В голубой расписной миске плавали рыжая тыква, красные помидоры, черный горошек (маш), куски молодых кукурузных початков, белые рисинки, золотые колечки лука… Суп благоухал всеми травами гор и долин Ферганы (возможно, там была и баранина, но чего не помню, того не помню, и не это важно)…
Потом мы с Саадат-апой пили чай, сидя под теплым одеялом, расстеленным поверх низенького столика, стоящего над решеткой, под которой тлели угольки (все это называлось сандалом). Я с восхищением оглядывалась вокруг. Комната, в которой мы с ней сидели, была прекрасна.
Видно было, что в доме достаток. Хотя обязательных при этом патефона и швейной машины видно не было. Но европейские вещи были: на полке бодро тикал будильник, а рядом с ним, к моему удивлению, красовался новехонький, никуда не подключенный телефонный аппарат. Все же остальное было, как и в других узбекских домах: развешанные под потолком связки лука и кукурузных початков, черный закопченный кувшин возле очага…
Но пиалы, чайники, блюда, расставленные в нишах, красоты были немыслимой; ни в каком музее такого вам не покажут — вещи были полны живой красоты. Видно было, что им в доме у Саадат-апы хорошо, и они никуда не хотят, и их не обидят и не разобьют, а если и разобьют, то заботливо склеят и поставят жить дальше. В другой нише на окованном старинном сундуке лежала гора одеял. Одеяла были из лоскутков. И тоже красивые, как и все в этом доме.
Саадат-апа видела, как мне нравится у нее, и сама лучилась гордой и в тоже время немного печальной улыбкой.
Как ни странно, к концу вечера самое главное друг про друга мы отлично сумели с ней рассказать.
И то, что мой отец — фронт-да, а мама — умерла, Андижанда, в больнице; на пальцах я показала, сколько дней назад. «Боже мой! Ведь прошло всего одиннадцать дней!» И в первый раз я не ужаснулась, произнося это вслух. Но я все-таки заревела. Саадат-апа гладила меня по волосам и вытирала мне лицо концом своего платка. А потом сняла со стены фотографию, протерла стекло концом того же платка и протянула мне.
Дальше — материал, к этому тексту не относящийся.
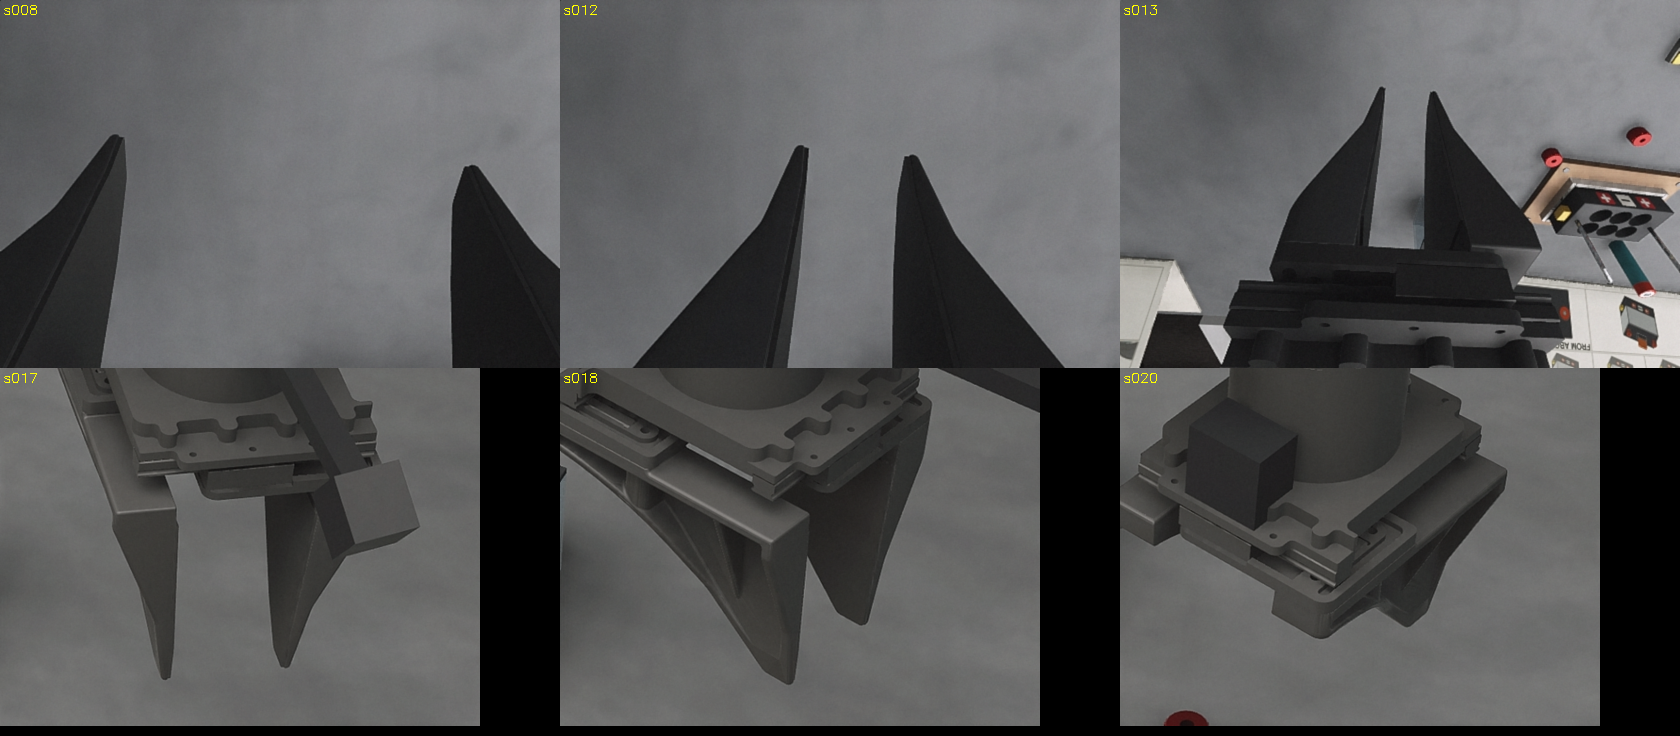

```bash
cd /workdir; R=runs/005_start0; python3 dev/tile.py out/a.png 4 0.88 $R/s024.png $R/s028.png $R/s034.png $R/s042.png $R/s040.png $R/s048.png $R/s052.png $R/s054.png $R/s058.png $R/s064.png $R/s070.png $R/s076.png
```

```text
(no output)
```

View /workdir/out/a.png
Фотография была бледная, снятая на ярком солнце. На фоне нашего родимого петергофского Самсона стоял лихой усатый узбек во френче, держа на плече смеющуюся девочку. Рядом с ним застенчиво, как Саадат-апа, улыбалась молодая женщина в узбекском платье с разводами и в беленьких туфельках и носочках, какие носили до войны. А к ее ногам прислонился хмурый и видно, что умученный прогулками и неудобным костюмом мальчик. Мальчик был в тени и поэтому вышел лучше всех.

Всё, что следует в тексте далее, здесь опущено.